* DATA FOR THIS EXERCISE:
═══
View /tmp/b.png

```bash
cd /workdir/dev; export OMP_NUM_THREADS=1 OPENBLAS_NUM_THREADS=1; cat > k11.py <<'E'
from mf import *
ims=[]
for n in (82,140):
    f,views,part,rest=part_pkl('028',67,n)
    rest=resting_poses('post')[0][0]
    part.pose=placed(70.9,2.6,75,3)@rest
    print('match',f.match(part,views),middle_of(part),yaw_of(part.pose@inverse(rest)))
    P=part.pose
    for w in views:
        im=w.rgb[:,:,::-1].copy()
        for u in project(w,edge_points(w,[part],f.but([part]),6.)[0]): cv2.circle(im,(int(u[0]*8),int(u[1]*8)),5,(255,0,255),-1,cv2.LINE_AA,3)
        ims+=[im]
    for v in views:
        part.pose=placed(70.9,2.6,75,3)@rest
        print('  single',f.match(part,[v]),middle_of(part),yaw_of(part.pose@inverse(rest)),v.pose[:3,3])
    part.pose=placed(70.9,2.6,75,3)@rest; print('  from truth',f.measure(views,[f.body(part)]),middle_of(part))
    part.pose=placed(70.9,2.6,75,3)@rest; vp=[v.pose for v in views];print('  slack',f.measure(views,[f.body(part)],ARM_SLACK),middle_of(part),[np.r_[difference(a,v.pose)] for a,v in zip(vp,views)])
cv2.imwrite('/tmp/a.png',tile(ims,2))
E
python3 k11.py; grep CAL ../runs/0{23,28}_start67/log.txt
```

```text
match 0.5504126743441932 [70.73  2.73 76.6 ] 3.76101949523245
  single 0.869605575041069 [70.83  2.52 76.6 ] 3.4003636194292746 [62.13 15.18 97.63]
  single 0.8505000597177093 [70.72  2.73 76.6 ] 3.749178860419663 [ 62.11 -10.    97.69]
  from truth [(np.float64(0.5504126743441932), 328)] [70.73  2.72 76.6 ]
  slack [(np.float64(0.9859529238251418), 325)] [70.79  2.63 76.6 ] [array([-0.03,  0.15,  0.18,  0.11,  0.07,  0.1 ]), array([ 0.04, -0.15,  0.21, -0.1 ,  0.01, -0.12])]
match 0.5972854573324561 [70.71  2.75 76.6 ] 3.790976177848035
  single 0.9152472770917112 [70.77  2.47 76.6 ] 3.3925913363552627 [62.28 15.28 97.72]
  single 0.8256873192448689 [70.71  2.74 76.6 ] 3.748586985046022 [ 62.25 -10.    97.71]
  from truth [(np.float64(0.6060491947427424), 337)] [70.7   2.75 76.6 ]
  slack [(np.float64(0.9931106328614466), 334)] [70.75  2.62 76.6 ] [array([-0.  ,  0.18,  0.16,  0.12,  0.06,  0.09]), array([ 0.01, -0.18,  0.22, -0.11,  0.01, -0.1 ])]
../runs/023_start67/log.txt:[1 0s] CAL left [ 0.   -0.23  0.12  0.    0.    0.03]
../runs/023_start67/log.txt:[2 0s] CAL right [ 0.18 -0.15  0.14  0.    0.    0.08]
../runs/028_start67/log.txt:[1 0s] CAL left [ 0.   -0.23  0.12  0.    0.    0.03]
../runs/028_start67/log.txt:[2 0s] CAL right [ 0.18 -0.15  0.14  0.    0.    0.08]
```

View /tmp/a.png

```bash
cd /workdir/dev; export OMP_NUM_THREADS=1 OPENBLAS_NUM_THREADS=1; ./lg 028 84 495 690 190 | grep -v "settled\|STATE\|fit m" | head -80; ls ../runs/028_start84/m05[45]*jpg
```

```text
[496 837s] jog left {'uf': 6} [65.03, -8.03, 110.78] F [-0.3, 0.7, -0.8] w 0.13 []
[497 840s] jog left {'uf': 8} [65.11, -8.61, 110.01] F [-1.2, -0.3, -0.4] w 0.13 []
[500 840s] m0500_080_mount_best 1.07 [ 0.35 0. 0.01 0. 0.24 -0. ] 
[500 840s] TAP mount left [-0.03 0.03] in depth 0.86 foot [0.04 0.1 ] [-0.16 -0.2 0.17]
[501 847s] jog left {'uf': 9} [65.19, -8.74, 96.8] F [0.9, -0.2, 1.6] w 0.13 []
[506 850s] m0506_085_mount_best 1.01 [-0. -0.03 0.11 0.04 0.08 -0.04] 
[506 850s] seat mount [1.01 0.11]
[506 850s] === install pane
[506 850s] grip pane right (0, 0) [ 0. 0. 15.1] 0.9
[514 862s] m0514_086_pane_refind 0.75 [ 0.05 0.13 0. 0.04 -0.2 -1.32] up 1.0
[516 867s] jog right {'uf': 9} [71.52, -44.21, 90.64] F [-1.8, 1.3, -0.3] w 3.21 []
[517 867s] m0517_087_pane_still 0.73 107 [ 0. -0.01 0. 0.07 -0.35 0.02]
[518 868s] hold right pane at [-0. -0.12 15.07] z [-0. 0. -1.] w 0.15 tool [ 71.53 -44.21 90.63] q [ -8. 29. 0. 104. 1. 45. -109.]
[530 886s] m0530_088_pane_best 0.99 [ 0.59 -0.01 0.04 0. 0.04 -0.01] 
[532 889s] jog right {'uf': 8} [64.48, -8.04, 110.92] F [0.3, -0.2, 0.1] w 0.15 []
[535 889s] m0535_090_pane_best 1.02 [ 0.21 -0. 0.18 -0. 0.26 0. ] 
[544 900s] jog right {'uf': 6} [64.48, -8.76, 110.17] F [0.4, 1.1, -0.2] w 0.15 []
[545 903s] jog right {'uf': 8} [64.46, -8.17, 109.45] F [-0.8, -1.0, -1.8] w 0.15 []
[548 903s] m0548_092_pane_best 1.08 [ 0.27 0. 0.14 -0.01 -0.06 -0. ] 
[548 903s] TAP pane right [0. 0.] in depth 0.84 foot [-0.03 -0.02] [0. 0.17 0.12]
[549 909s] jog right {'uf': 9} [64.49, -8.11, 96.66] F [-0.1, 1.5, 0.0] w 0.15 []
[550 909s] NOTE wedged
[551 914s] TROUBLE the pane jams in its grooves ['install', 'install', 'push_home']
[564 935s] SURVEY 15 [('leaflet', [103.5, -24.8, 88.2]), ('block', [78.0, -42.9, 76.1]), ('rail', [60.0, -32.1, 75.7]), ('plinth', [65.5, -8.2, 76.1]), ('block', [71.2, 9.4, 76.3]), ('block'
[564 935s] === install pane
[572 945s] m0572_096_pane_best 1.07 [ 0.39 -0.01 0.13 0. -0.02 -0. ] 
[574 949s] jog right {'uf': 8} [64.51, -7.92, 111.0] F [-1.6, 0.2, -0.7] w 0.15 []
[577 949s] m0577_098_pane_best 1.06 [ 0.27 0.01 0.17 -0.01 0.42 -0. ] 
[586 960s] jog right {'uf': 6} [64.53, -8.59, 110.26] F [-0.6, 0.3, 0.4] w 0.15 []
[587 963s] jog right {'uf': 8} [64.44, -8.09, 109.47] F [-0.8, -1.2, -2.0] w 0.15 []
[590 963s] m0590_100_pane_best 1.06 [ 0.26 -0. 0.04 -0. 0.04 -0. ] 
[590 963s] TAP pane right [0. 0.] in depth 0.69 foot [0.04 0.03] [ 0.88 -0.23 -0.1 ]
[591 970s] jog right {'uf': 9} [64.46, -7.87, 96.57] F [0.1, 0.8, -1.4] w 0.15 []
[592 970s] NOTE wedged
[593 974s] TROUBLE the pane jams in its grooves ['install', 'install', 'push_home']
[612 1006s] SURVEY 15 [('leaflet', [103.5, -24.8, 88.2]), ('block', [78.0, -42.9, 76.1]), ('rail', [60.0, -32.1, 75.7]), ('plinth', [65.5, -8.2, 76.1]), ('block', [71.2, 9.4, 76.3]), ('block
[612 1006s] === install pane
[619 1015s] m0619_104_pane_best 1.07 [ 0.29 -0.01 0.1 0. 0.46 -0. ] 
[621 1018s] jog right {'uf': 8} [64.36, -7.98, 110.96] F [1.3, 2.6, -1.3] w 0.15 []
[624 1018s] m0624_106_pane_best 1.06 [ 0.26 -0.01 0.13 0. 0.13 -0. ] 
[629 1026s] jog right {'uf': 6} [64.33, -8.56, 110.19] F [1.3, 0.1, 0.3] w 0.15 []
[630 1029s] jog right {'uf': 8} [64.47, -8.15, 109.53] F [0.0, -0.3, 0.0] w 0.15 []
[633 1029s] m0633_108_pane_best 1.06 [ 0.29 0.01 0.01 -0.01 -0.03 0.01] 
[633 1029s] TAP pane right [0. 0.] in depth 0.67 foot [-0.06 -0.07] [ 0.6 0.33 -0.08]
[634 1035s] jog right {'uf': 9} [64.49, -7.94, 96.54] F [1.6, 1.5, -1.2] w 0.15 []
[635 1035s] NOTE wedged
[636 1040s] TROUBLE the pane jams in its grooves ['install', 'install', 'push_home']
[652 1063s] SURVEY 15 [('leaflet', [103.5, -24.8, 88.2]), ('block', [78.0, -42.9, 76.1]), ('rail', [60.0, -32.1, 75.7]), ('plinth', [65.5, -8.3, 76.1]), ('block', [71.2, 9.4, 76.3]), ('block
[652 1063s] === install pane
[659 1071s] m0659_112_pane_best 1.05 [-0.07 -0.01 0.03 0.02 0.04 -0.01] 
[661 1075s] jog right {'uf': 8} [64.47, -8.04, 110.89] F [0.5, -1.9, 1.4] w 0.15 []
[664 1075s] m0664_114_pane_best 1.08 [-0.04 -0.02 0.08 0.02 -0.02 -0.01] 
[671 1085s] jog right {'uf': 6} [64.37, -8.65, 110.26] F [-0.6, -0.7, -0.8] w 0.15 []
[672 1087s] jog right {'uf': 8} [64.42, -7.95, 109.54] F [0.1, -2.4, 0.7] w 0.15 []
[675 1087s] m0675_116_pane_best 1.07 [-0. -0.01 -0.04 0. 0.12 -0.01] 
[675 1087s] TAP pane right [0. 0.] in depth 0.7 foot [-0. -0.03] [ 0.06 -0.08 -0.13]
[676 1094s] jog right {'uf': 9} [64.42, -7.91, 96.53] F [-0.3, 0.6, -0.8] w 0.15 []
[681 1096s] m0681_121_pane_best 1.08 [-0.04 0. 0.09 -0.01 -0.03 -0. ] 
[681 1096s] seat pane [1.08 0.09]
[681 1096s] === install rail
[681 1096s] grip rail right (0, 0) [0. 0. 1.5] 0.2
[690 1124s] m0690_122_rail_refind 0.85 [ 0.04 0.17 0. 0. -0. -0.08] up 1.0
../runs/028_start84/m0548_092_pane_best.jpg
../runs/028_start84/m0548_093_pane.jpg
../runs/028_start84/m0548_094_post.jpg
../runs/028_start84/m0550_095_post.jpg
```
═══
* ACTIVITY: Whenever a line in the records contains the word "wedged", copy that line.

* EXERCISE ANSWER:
[550 909s] NOTE wedged
[592 970s] NOTE wedged
[635 1035s] NOTE wedged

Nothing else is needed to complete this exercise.